Setelah dijumpai metastasis di paru, perlu dilakukan konfirmasi apakah organ lainnya juga terdapat metastasis dengan pemeriksaan bone scan, di mana pemeriksaan ini dapat mendeteksi lesi–lesi di organ lain serta tingkat aktivitas lesi tersebut.
Pemeriksaan darah diambil untuk memeriksa kadar Lactat Dehidrogenase yang menggambarkan seberapa parah kerusakan jaringan secara keseluruhan yang disebabkan tumor ini dan Alkaline Phospatase yang merupakan marker Osteblast (sel yang membentuk tulang) untuk mengetahui seberapa ganas perkembangan jaringan malignansi di tubuh pasien.
Pada pemeriksaan histologis, marker yang harus dijumpai adanya gambaran sel berbentuk spindel dengan inti sel yang lebih hitam (hiperkromatik) serta konfigurasi bentuk yang tidak beraturan (atipical mitotic figure) dan gambaran osteoid (sel anak tulang) yang malignan atau ganas. Pemeriksaan histologis adalah pemeriksaan standart dan final untuk menegakan diagnosis osteosarkoma.
Pengobatan
Jika kita ingin membicarakan topik pengobatan osteosarkoma, kita harus membahas sejarah pengobatan tumor tulang di bidang orthopaedi. Pada awal abad 19 (perang dunia kedua), seluruh kasus osteosarkoma selalu diterapi dengan amputasi tanpa memandang derajat keganasan dan keterlibatan jaringan saraf dan pembuluh darah. Hal tersebut dapat dipahami karena terbatasnya ilmu pengetahuan, penelitian, keahlian dokter dan peralatan diagnostik penunjang.

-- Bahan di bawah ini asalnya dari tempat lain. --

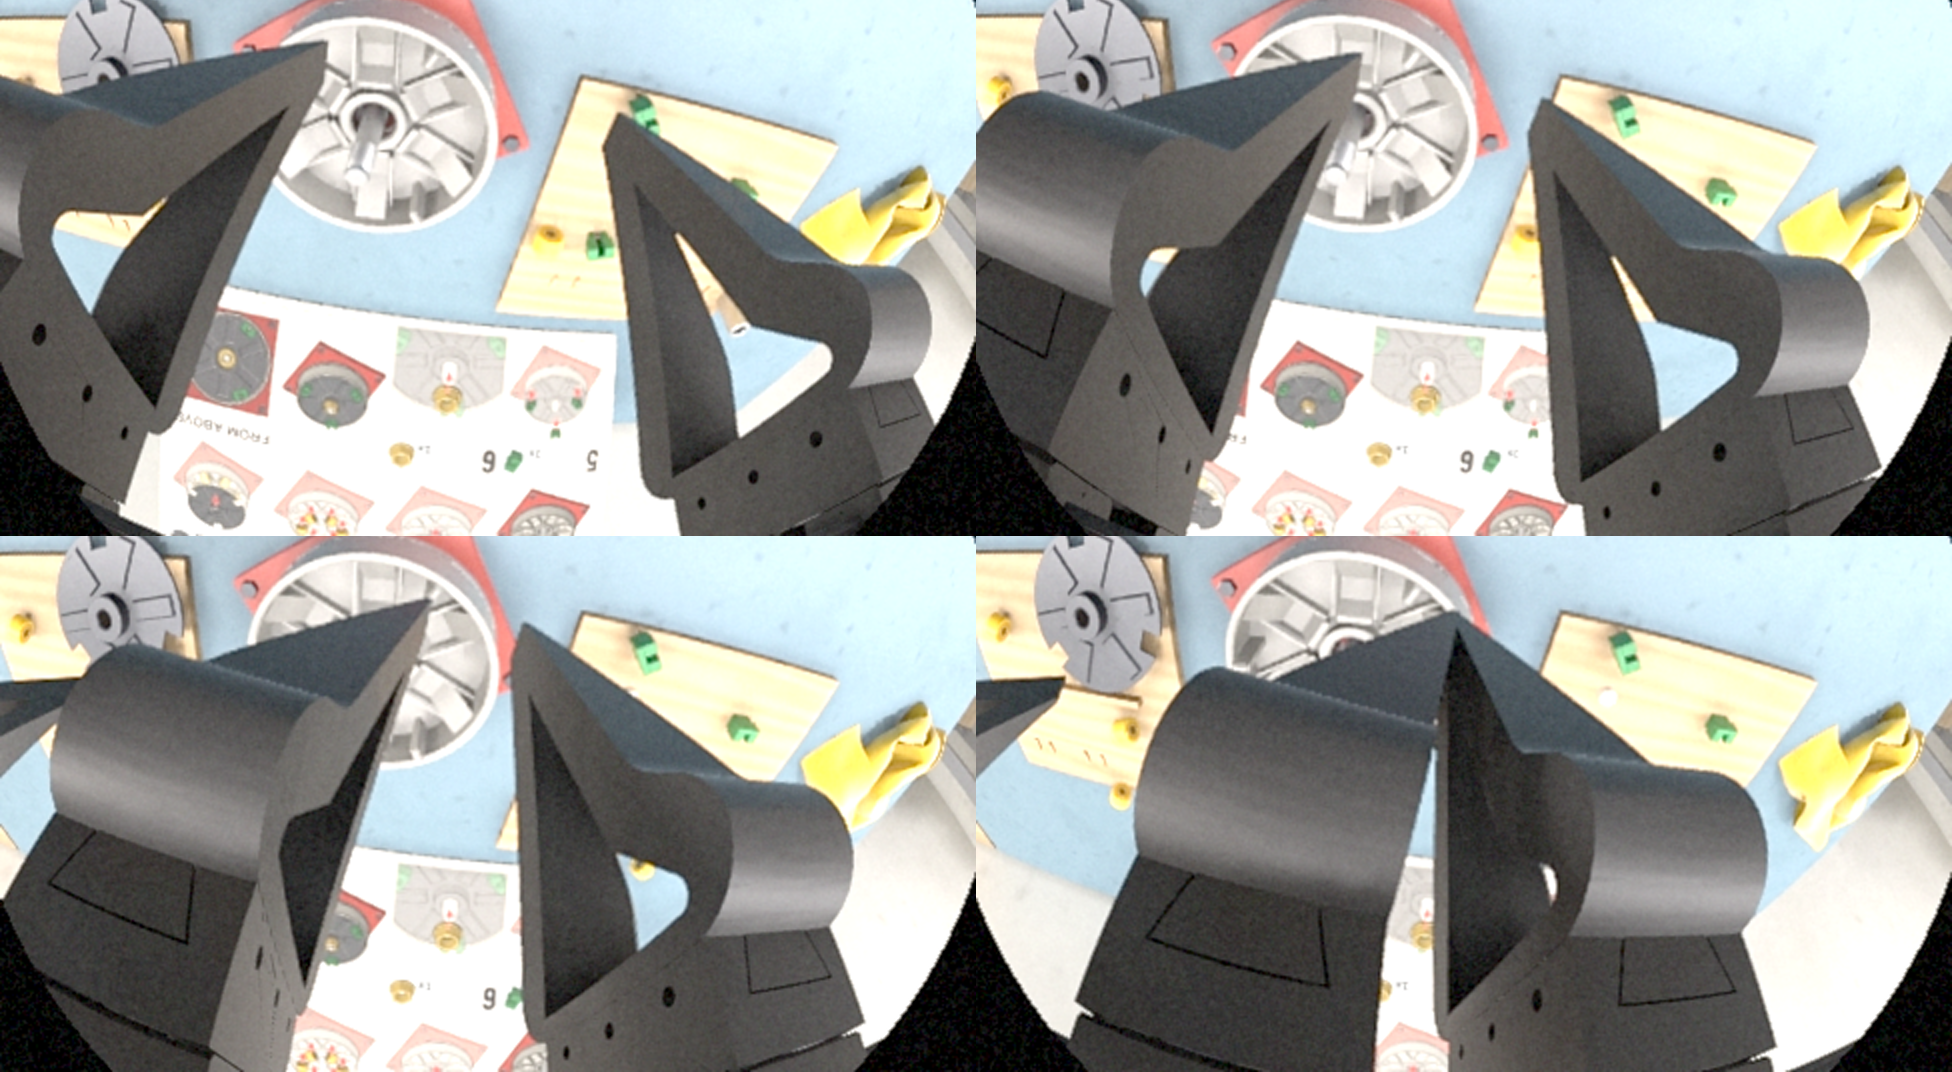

Setelah berakhirnya perang dunia kedua dan ditemukannya teknologi radiasi dan pencitraan yang lebih baik (berdasarkan riset atom dan molekul ringan lainnya), pengobatan amputasi dapat dihindari asalkan tumor setelah dilihat melalui pencitraan MRI tidak melibatkan jaringan lunak saraf dan pembuluh darah maka dapat dilakukan operasi pergantian jaringan tumor dengan prostesa buatan.
Prognosis
Ostesarkoma merupakan tumor tulang ganas di mana prognosisnya adalah sedang hingga jelek. Dimana menurut WHO, harapan hidup rata-rata pasien ostesarkoma setelah dilakukan terapi selama 5 tahun pertama mencapai dibawah 50 persen.